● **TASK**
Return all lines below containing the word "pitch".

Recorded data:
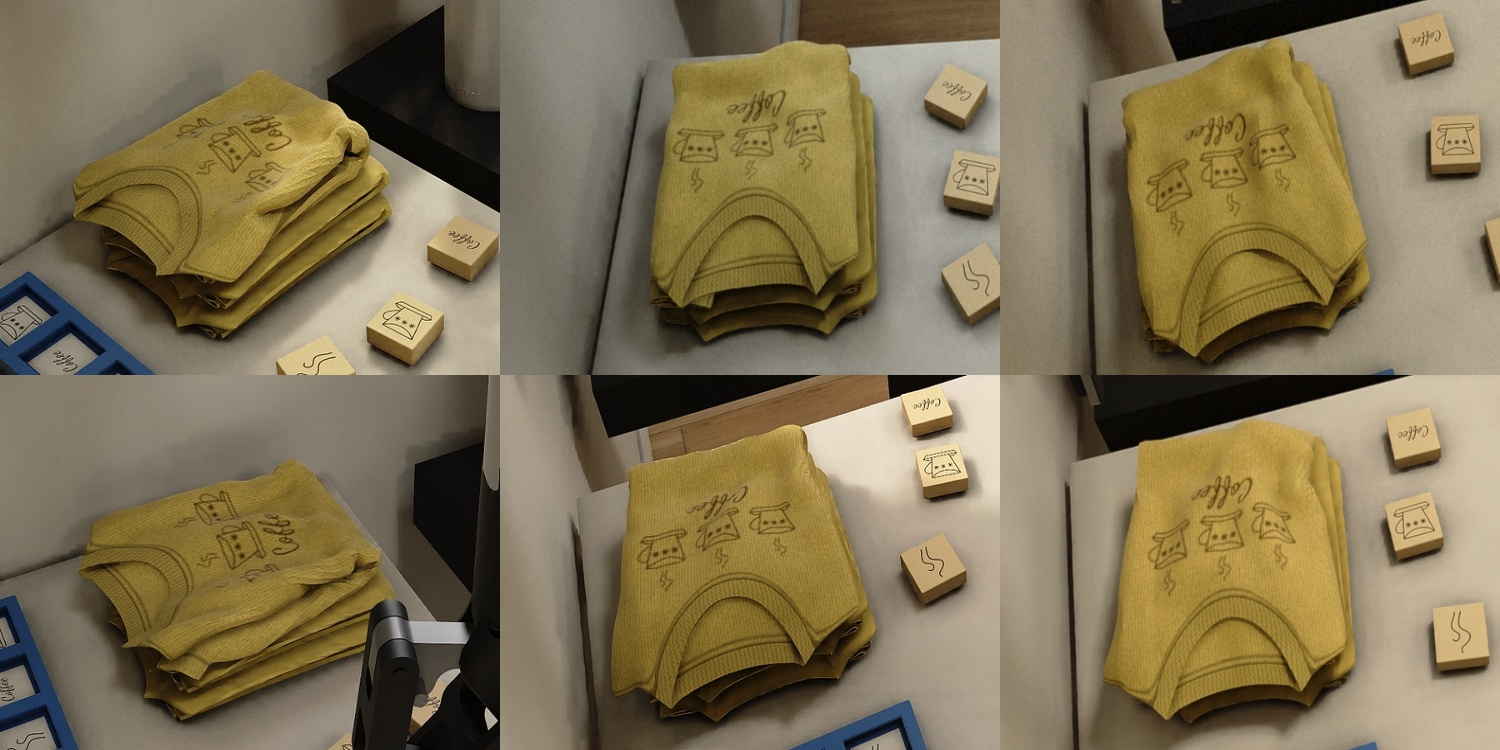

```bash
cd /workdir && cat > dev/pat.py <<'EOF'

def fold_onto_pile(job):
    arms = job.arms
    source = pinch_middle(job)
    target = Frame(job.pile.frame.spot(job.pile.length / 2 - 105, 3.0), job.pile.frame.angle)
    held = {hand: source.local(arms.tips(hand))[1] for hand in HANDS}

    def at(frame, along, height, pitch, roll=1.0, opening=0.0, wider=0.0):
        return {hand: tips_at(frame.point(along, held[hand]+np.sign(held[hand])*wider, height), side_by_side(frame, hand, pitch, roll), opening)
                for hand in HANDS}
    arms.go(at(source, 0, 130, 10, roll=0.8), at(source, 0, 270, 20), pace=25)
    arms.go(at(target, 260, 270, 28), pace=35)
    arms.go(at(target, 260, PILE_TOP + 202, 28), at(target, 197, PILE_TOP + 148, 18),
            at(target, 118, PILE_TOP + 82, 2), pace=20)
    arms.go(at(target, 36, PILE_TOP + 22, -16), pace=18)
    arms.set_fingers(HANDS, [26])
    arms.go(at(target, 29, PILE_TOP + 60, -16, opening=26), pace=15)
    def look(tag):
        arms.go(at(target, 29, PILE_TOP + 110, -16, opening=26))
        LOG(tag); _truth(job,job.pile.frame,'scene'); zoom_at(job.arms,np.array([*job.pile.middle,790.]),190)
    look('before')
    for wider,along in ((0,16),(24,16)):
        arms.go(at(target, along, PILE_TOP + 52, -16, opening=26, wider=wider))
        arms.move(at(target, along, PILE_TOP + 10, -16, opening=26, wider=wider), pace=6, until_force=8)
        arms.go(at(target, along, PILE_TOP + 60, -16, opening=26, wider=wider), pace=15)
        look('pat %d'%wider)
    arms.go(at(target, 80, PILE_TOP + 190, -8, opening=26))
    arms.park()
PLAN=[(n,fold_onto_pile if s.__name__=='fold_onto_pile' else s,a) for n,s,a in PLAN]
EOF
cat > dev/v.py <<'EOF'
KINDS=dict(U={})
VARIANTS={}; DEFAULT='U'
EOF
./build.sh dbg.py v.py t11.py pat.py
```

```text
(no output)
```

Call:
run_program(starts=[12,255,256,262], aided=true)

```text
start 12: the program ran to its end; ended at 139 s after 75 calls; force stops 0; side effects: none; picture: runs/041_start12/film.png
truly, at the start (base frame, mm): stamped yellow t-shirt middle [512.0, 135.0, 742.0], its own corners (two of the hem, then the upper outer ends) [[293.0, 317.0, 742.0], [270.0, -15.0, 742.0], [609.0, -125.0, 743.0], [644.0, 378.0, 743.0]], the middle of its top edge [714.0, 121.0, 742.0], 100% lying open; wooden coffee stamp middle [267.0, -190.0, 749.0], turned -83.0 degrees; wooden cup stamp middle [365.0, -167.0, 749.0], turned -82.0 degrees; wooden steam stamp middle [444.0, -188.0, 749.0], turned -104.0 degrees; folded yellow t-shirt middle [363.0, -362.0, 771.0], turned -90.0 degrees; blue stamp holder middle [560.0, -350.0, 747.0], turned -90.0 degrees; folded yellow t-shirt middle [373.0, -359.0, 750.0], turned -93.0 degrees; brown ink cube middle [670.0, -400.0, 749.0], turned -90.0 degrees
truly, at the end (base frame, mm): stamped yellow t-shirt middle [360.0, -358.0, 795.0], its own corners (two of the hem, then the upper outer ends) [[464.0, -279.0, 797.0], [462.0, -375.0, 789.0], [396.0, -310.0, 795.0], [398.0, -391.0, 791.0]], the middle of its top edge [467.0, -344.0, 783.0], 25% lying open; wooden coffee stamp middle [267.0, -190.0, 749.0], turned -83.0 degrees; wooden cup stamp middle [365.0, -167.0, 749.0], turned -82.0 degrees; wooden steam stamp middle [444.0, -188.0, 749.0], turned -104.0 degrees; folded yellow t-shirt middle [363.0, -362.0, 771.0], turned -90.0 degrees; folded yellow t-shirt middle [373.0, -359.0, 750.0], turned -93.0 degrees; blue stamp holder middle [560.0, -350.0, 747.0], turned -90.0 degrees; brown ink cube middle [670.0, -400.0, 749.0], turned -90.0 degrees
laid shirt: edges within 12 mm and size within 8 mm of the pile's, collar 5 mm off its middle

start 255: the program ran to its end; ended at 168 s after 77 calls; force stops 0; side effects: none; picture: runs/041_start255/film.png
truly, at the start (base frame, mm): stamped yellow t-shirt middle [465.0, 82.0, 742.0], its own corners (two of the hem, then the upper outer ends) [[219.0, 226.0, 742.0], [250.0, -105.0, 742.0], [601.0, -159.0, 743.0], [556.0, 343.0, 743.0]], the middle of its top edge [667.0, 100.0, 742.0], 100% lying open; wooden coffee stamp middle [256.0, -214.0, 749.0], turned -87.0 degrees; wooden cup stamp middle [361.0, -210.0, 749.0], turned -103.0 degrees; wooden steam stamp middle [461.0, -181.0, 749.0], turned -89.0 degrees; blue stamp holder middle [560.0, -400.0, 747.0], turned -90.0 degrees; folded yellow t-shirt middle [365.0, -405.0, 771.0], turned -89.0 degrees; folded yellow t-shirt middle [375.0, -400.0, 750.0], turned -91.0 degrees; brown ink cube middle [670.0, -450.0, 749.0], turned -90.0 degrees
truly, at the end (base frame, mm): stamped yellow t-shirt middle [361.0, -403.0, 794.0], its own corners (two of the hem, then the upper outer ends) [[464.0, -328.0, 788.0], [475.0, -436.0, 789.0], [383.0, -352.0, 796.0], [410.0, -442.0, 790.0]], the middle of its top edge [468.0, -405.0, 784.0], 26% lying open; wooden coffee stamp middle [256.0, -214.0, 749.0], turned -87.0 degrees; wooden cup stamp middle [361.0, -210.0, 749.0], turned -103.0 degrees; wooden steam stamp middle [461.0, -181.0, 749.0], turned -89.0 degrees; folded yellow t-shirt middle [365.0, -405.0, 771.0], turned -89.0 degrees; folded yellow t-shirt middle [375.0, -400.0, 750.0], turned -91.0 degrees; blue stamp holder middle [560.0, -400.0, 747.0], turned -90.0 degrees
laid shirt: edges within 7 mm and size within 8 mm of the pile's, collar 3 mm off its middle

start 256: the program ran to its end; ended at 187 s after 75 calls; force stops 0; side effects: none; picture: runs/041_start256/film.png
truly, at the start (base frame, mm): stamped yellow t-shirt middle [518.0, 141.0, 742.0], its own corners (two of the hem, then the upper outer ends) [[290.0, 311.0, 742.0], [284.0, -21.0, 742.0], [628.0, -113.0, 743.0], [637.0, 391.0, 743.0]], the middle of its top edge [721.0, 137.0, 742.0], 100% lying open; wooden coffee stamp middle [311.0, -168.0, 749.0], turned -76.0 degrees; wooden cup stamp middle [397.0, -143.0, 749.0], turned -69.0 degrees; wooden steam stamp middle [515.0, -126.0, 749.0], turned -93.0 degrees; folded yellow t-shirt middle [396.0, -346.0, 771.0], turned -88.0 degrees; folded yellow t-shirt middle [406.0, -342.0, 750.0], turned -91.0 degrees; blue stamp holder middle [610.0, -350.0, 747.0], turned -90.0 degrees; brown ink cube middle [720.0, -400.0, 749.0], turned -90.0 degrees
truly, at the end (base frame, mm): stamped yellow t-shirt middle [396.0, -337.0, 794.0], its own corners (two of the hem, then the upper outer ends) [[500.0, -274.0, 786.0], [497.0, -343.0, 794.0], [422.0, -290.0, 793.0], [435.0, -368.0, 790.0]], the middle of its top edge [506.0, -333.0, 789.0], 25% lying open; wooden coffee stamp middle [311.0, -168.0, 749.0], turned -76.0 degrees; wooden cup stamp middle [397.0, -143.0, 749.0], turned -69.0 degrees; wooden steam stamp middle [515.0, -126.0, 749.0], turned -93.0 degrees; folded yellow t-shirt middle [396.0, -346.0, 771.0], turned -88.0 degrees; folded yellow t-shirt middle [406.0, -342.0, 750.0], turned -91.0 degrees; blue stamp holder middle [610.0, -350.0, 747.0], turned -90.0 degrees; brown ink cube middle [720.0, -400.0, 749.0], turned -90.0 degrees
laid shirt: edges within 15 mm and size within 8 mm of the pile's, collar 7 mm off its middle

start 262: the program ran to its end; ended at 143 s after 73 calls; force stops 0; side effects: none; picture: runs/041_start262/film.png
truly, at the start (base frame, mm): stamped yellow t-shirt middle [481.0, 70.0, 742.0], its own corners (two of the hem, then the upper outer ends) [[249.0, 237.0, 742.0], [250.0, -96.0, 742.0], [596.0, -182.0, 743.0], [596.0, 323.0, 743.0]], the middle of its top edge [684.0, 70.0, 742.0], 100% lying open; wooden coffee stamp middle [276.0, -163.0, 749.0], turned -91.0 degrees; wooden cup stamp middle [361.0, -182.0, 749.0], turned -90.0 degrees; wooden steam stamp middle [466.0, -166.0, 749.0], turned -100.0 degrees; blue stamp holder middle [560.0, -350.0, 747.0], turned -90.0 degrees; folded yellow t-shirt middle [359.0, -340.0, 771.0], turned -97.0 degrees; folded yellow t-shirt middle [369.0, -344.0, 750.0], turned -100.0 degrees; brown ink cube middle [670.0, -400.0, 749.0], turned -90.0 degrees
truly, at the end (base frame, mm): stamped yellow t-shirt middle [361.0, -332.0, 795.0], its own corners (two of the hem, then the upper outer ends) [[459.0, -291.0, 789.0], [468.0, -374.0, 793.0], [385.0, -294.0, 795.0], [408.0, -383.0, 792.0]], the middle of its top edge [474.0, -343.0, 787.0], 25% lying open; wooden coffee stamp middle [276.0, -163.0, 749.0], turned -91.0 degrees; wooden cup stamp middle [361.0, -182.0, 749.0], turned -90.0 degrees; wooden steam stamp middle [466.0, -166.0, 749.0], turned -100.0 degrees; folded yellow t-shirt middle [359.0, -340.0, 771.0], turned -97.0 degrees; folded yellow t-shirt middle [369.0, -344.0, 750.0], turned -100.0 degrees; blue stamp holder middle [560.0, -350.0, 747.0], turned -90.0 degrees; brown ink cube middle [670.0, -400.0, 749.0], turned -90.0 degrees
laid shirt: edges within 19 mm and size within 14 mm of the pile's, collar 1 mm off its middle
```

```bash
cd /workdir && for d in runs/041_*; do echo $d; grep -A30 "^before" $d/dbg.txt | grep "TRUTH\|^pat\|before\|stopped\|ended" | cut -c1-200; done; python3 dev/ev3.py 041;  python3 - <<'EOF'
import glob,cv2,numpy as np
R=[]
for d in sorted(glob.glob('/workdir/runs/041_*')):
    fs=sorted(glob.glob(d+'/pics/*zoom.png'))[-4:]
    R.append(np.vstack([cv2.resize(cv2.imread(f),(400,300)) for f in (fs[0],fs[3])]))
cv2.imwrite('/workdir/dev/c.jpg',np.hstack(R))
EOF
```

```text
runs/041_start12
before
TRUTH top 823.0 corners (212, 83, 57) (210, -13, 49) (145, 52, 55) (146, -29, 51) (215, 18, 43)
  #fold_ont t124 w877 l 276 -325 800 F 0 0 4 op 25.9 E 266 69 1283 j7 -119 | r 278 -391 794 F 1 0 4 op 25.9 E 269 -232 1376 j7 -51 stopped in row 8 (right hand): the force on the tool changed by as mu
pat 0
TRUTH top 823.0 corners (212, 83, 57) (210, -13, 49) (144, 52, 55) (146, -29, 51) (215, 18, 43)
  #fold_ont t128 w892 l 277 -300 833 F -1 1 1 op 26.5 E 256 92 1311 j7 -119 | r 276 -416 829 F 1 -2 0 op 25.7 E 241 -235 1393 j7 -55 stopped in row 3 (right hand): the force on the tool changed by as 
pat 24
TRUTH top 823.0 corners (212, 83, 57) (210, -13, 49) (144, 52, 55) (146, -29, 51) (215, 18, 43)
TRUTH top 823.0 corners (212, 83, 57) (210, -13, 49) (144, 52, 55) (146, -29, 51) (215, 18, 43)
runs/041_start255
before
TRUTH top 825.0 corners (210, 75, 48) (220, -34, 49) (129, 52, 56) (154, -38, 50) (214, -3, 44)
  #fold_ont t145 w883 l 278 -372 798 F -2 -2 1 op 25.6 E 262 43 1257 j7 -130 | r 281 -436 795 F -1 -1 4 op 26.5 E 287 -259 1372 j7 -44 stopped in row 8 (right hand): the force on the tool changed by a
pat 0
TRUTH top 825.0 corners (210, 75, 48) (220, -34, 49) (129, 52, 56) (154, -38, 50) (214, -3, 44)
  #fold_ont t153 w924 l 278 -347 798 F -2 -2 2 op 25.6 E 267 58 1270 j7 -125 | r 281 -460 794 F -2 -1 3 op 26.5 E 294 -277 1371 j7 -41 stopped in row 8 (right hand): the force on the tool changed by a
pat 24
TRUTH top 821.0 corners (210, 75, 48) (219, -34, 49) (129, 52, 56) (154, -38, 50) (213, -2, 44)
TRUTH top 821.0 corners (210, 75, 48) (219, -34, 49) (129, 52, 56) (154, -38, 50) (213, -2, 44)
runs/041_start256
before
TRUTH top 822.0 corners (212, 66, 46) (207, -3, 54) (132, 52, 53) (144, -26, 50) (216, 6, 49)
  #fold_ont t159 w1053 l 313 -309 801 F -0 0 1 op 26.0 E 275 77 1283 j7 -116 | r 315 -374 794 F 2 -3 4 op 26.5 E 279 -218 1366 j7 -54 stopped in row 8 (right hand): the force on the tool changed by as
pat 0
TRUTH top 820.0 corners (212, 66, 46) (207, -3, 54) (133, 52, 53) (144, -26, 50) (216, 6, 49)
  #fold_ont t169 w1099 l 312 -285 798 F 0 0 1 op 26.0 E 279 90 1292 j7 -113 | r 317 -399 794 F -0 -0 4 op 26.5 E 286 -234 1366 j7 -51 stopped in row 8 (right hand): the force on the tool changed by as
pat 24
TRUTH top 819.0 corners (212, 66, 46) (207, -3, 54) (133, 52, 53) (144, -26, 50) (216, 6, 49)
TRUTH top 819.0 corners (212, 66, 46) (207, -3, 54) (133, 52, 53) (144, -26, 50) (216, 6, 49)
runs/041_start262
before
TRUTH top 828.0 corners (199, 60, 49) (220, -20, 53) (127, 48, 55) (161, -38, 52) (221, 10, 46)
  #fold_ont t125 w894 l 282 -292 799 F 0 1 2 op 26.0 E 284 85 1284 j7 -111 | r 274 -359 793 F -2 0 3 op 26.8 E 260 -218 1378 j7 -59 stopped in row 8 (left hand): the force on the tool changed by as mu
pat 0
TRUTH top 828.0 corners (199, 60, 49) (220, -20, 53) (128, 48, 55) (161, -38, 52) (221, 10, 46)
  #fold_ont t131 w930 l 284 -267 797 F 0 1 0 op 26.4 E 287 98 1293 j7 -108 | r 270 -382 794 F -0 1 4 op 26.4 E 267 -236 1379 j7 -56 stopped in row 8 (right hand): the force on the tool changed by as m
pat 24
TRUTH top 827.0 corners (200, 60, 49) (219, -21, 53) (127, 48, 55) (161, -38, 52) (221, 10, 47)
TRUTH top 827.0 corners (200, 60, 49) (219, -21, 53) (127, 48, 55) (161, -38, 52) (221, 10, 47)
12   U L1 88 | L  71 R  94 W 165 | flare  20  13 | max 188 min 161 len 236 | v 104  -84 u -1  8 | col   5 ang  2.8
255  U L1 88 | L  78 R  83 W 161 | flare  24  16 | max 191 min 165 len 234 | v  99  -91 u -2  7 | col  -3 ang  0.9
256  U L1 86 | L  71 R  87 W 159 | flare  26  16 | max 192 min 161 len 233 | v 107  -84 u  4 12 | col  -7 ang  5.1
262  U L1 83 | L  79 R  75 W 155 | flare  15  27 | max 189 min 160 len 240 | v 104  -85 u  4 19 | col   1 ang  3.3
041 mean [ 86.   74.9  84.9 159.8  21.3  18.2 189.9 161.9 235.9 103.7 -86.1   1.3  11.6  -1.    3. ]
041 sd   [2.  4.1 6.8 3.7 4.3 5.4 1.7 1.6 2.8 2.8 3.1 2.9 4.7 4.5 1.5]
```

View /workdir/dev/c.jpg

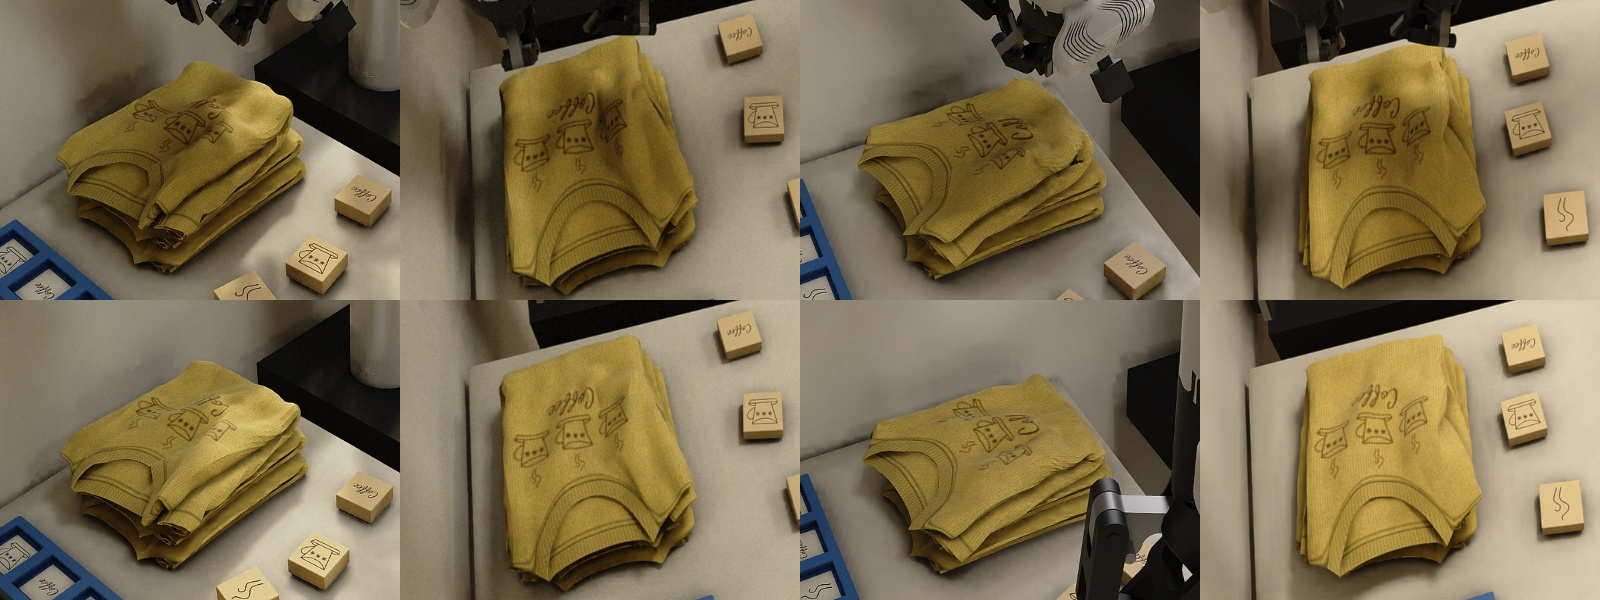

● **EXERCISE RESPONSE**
    def at(frame, along, height, pitch, roll=1.0, opening=0.0, wider=0.0):
        return {hand: tips_at(frame.point(along, held[hand]+np.sign(held[hand])*wider, height), side_by_side(frame, hand, pitch, roll), opening)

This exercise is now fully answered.